Casa Real
El Rey
Vivió a la sombra de su padre y ahora vive a la sombra de su hijo. Siempre sirviendo a la Corona. En medio, entre estas dos servidumbres, se las arregló para traer la democracia y defenderla, convirtiéndose en un gran rey, uno de los mejores de la historia de España. En todo tiempo amó a su pueblo y procuró ser rey de todos los españoles.
Un día lejano, en tiempo de la Transición, me dijo en su despacho de la Zarzuela: «Nosotros somos amigos, ¿eh?». Y yo no tuve más remedio que responderle: «No, no señor; los reyes no tienen amigos».
Don Juan Carlos bajó la cabeza como asintiendo y observé por primera vez la tristeza de su mirada. Luego he comprobado que es uno de los rasgos de su personalidad. El día que abdicó pensé: el Rey está solo, más solo que nunca, por eso se va; por esas vueltas caprichosas del destino y por lo quebradiza de la memoria, los españoles han dejado de ser «juancarlistas»; ni siquiera le agradecemos los servicios prestados. Por fallos personales y enredos, la familia real sufrió un grave deterioro en la convivencia y hace tiempo que dejó de ser para él un refugio cálido y seguro, tan necesario cuando se avecina el crepúsculo. La soledad del Rey se agudizó con la muerte de Adolfo Suárez, que había sido su principal colaborador en la titánica tarea de cambiar la Historia.
Venían nuevos tiempos y había que dejar paso. Traspasó la corona a su hijo y se hizo a un lado con elegancia. Un generoso acierto. Lo que no esperaba es que ni siquiera se le invitara a la solemne celebración de los 40 años de democracia. Había reservado su agenda para ese día y se ha sentido excluido. Un golpe bajo. En la presentación de la obra faltaba el autor. ¡Qué disparate!

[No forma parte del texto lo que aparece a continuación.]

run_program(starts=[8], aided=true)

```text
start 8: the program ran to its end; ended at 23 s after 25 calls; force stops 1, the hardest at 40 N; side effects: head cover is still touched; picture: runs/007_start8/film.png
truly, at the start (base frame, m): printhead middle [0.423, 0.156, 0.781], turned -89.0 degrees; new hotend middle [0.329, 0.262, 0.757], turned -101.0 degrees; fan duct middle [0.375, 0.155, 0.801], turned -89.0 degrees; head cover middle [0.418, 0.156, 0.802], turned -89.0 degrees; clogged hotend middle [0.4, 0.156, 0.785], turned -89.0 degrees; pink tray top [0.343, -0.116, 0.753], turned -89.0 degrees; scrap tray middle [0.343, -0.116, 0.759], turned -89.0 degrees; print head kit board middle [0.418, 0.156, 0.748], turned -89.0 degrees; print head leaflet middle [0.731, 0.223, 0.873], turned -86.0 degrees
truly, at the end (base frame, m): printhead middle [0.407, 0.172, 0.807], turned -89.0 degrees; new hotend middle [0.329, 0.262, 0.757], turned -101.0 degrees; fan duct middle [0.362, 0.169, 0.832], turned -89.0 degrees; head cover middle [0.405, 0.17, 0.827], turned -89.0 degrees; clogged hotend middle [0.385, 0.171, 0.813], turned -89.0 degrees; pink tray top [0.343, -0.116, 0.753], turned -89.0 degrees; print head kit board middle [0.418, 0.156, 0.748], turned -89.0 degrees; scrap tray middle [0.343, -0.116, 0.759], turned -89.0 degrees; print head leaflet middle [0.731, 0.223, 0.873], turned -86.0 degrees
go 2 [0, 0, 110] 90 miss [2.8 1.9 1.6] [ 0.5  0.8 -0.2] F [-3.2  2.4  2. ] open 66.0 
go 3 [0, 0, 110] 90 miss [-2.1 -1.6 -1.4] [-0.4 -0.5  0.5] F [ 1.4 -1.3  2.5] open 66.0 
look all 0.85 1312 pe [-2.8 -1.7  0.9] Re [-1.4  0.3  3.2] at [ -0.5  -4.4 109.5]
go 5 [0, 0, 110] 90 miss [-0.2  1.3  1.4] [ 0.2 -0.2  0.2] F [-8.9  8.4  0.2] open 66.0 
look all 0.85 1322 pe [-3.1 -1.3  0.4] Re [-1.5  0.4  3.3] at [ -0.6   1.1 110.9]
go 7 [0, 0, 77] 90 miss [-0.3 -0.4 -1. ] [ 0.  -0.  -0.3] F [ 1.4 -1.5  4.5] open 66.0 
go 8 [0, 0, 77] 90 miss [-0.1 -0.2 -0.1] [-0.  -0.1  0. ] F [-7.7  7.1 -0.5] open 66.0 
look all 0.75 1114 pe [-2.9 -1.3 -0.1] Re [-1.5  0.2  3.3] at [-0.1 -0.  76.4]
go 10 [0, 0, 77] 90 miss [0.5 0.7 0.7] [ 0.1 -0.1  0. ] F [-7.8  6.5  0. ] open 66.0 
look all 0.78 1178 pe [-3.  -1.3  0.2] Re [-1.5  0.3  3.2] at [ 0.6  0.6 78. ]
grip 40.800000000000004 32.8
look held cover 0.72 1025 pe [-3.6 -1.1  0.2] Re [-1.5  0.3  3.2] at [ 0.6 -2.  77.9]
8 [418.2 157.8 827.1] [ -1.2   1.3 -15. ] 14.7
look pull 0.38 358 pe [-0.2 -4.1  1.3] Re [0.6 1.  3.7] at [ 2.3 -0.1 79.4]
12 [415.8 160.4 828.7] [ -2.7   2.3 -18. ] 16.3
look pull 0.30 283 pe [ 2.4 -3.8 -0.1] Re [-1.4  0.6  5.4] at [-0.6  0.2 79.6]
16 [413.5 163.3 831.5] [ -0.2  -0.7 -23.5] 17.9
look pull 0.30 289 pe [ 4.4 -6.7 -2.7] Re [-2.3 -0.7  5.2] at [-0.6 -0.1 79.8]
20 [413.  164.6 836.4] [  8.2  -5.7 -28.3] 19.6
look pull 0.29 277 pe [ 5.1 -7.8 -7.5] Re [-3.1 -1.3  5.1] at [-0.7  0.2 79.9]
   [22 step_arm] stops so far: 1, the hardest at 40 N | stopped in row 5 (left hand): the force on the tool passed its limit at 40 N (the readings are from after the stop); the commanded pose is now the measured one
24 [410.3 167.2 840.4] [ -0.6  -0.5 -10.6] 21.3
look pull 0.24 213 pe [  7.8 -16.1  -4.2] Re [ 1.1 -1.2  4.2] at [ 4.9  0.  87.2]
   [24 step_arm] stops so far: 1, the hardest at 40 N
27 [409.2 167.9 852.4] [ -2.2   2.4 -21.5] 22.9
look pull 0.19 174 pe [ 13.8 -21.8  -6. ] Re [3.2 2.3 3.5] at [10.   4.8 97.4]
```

El protocolo ha prevalecido sobre la gratitud y sobre la razón. Los autores del desaguisado –por cierto, tampoco hemos sido invitados los cronistas de la Transición; a mí, al menos, no me ha llegado la invitación, aunque sí a la nieta de la Pasionaria– excluyendo al padre han prestado un mal servicio al hijo. Ha sido, me parece, el primer fallo de su breve reinado. Sin pretenderlo, el padre ha brillado por su ausencia con una luz propia e inesperada.